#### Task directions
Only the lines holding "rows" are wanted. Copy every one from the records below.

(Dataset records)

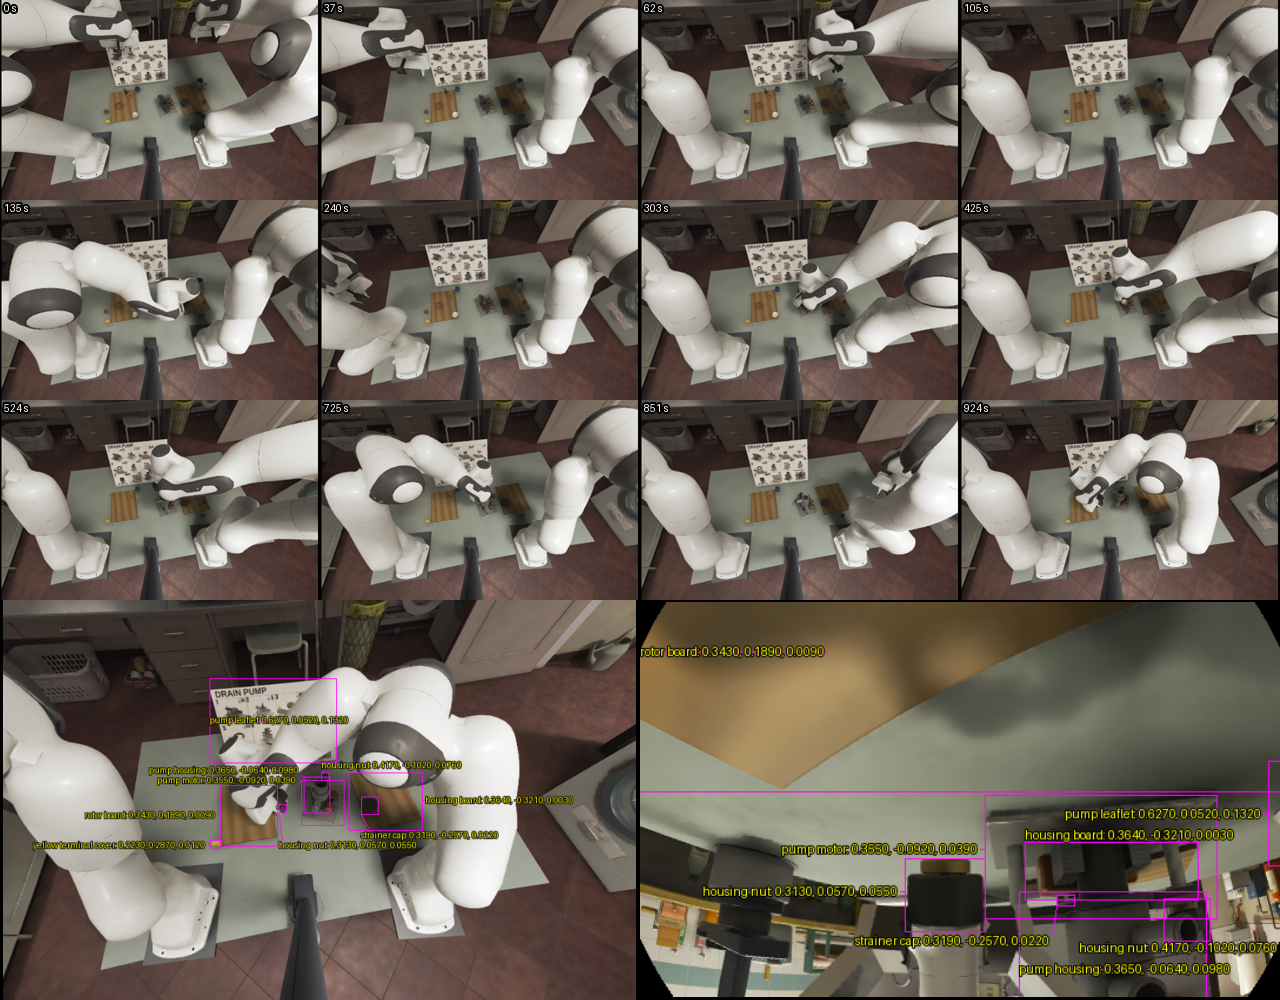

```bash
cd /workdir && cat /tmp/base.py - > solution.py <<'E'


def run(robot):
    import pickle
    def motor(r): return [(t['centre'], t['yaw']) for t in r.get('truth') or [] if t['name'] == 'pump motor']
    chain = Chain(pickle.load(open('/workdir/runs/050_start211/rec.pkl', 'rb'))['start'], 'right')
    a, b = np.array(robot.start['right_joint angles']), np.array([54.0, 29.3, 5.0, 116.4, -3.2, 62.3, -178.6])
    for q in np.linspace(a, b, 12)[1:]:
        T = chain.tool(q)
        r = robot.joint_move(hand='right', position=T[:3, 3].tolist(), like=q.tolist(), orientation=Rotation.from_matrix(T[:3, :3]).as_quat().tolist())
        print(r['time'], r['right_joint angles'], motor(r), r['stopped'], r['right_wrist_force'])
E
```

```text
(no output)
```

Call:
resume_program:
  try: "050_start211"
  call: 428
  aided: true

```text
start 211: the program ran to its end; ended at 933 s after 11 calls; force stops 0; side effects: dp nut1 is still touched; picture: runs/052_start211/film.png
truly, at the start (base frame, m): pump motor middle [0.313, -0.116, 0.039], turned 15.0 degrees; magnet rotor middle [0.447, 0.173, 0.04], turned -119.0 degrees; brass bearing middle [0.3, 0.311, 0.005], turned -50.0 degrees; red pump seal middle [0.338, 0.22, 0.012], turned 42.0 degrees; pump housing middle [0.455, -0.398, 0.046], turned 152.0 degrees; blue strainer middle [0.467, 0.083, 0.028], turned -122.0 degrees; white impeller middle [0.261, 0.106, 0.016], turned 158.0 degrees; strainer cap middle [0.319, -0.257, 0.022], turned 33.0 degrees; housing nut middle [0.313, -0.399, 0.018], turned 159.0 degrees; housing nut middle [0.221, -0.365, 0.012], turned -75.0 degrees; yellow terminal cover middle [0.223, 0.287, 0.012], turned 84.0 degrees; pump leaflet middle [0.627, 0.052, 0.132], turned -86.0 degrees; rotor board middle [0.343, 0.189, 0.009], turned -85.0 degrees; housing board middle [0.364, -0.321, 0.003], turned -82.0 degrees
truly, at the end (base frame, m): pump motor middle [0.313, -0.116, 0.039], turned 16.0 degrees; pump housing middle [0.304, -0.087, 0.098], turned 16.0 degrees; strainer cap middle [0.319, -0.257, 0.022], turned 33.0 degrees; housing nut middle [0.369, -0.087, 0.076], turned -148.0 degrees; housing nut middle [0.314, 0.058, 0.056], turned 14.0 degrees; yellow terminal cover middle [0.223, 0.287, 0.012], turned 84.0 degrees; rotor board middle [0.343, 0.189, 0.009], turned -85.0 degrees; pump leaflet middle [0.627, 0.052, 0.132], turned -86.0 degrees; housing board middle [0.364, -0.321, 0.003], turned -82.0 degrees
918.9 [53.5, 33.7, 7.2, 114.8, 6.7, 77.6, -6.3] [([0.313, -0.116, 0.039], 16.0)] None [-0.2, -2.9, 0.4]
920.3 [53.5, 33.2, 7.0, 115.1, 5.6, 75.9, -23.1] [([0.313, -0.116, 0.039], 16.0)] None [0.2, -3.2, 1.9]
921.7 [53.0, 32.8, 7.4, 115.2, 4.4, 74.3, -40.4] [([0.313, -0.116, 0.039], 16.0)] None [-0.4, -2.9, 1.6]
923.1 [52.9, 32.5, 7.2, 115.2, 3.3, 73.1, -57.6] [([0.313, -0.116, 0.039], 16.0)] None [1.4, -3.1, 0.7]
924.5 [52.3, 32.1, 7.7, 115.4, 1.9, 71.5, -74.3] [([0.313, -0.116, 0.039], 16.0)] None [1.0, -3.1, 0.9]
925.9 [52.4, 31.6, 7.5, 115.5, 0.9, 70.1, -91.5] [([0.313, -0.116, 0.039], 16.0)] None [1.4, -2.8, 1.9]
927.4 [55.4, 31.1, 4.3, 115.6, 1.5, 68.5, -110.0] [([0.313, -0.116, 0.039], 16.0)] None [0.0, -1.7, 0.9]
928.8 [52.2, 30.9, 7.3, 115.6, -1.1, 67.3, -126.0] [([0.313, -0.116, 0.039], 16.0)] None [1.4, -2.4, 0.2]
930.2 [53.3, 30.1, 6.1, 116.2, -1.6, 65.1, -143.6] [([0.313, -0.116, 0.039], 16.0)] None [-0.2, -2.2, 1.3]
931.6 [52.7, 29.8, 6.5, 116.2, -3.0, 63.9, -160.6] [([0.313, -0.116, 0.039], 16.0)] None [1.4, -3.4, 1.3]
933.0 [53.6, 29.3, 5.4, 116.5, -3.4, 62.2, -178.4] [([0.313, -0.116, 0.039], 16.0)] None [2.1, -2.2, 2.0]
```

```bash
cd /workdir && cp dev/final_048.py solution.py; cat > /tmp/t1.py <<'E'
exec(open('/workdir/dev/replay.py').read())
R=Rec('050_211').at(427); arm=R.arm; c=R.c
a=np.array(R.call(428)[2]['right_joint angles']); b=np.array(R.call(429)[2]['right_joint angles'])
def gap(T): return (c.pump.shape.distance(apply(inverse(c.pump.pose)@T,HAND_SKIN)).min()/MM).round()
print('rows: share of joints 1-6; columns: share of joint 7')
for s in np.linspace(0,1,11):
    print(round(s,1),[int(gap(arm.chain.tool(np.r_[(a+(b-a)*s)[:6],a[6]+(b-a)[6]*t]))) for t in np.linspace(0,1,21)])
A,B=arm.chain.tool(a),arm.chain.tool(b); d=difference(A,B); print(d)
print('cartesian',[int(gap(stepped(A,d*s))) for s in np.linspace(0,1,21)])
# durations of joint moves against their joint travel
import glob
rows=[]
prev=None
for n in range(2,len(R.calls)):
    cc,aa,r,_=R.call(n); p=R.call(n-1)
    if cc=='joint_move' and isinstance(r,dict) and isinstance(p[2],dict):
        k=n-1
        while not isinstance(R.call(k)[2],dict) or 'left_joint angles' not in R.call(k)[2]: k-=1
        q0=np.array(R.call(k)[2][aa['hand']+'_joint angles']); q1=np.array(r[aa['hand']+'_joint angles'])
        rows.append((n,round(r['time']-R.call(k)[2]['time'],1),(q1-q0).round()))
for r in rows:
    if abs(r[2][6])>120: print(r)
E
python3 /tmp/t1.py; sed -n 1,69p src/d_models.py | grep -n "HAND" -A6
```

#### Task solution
print('rows: share of joints 1-6; columns: share of joint 7')
rows=[]
        rows.append((n,round(r['time']-R.call(k)[2]['time'],1),(q1-q0).round()))
for r in rows:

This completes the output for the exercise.